The left and right hand-side of (24) are, respectively,

$$\left[\begin{array}{c}{\mathbf{X}}_3\\ \\ \mathbf{B}\end{array}\right]=\left[\begin{array}{cccccccc}-6& 11& -24& 57& -192& 415& -648& 2093\\ 0& -6& 44& -144& 280& -720& 1860& -2016\\ 0& 0& -6& 66& -288& 590& -1152& 3514\\ 0& 0& 0& -6& 88& -480& 1092& -1680\\ 0& 0& 0& 0& -6& 110& -720& 1834\\ 0& 0& 4& 24& 80& 200& 420& 784\\ 0& 1& 4& 9& 16& 25& 36& 49\\ 1& -1& 1& -1& 1& -1& 1& -1\end{array}\right],$$

and

$$\left[\begin{array}{c}{b}_0\\ b_1\\ b_2\\ b_3\\ b_4\\ l_0\\ l_1\\ l_2\end{array}\right]=\left[\begin{array}{c}0\\ 0.880101\\ 0\\ -0.0391267\\ 0\\ 213.098\\ 77.8372\\ 0.498972\end{array}\right].$$

By solving the linear system (24), we obtain vector ${\mathbf{V}}_7$ as follows,

$${\mathbf{V}}_7=[8.40476,12.2529,6.15946,2.41236,0.744749,0.187294,0.0555411,0.0130075].$$

By putting these values in Equation (18), an approximate solution will be obtained. The numerical results are given in

Table 1. Results of Example 1, using presented method.

N	Maximal Errors
	Presented Method
7	$9.12\times {10}^{-2}$
8	$5.74\times {10}^{-3}$
10	$1.22\times {10}^{-4}$
12	$1.58\times {10}^{-6}$
15	$1.49\times {10}^{-9}$

.

Example 2.Consider the first-order initial value problem:

$$0.25u^{{}^{\prime }}\left(x\right)+u\left(x\right)=1.$$

(28)

The exact solution of this problem under the initial condition $u\left(0\right)=0$ is given by

$$u\left(x\right)=1-e^{-4x}.$$

(29)

This problem was also solved in [4,21] by a method based on Legendre and Chebyshev polynomials. The best reported maximum error is $O\left({10}^{-4}\right)$.

Table 2. Results of Example 2, using presented method.

N	Maximal Errors
	Presented Method	Method in [3]	Method in [9]
6	$1.17\times {10}^{-2}$	$1.45\times {10}^{-2}$	$2.7\times {10}^{-2}$
8	$9.09\times {10}^{-3}$	$2.1\times {10}^{-3}$	$3.8\times {10}^{-3}$
11	$4.48\times {10}^{-5}$	$2.03\times {10}^{-4}$	$4.11\times {10}^{-4}$
15	$1.66\times {10}^{-8}$	$-$	$-$
18	$4.93\times {10}^{-12}$	$-$	$-$

shows that we can attain good numerical results compare to the numerical results in [4,21] for $n\ge 10$.

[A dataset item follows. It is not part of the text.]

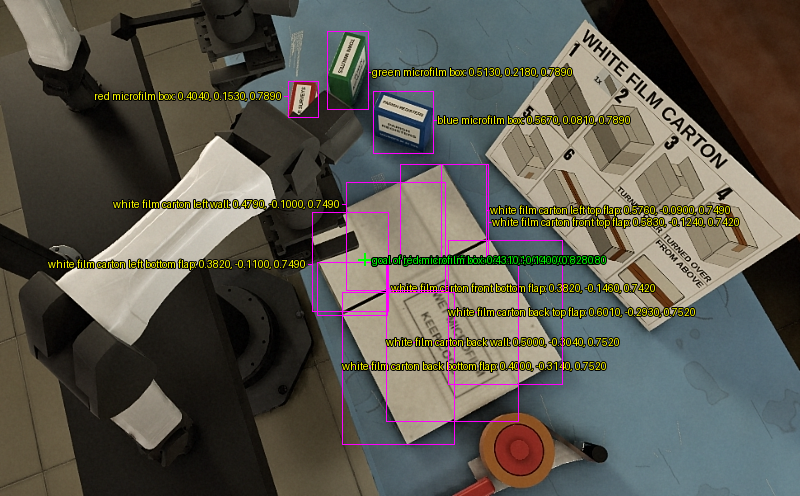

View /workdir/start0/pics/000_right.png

Example 3.Consider an engineering problem of the fourth-order initial value problem which is arising in elastic foundation [20] as follows,

$$u^{\left(4\right)}\left(x\right)+u\left(x\right)=1,0<x<1,$$

(30)

$$u\left(0\right)=0,u^{{}^{\prime }}\left(0\right)=0,u^{{}^{″}}\left(0\right)=0,u^{{}^{‴}}\left(0\right)=0,$$

with the exact solution $u\left(x\right)=1-\frac{1}{2}{e}^{\frac{-x}{\sqrt{2}}}(1+e^{\sqrt{2}x})cos(\frac{x}{\sqrt{2}})$.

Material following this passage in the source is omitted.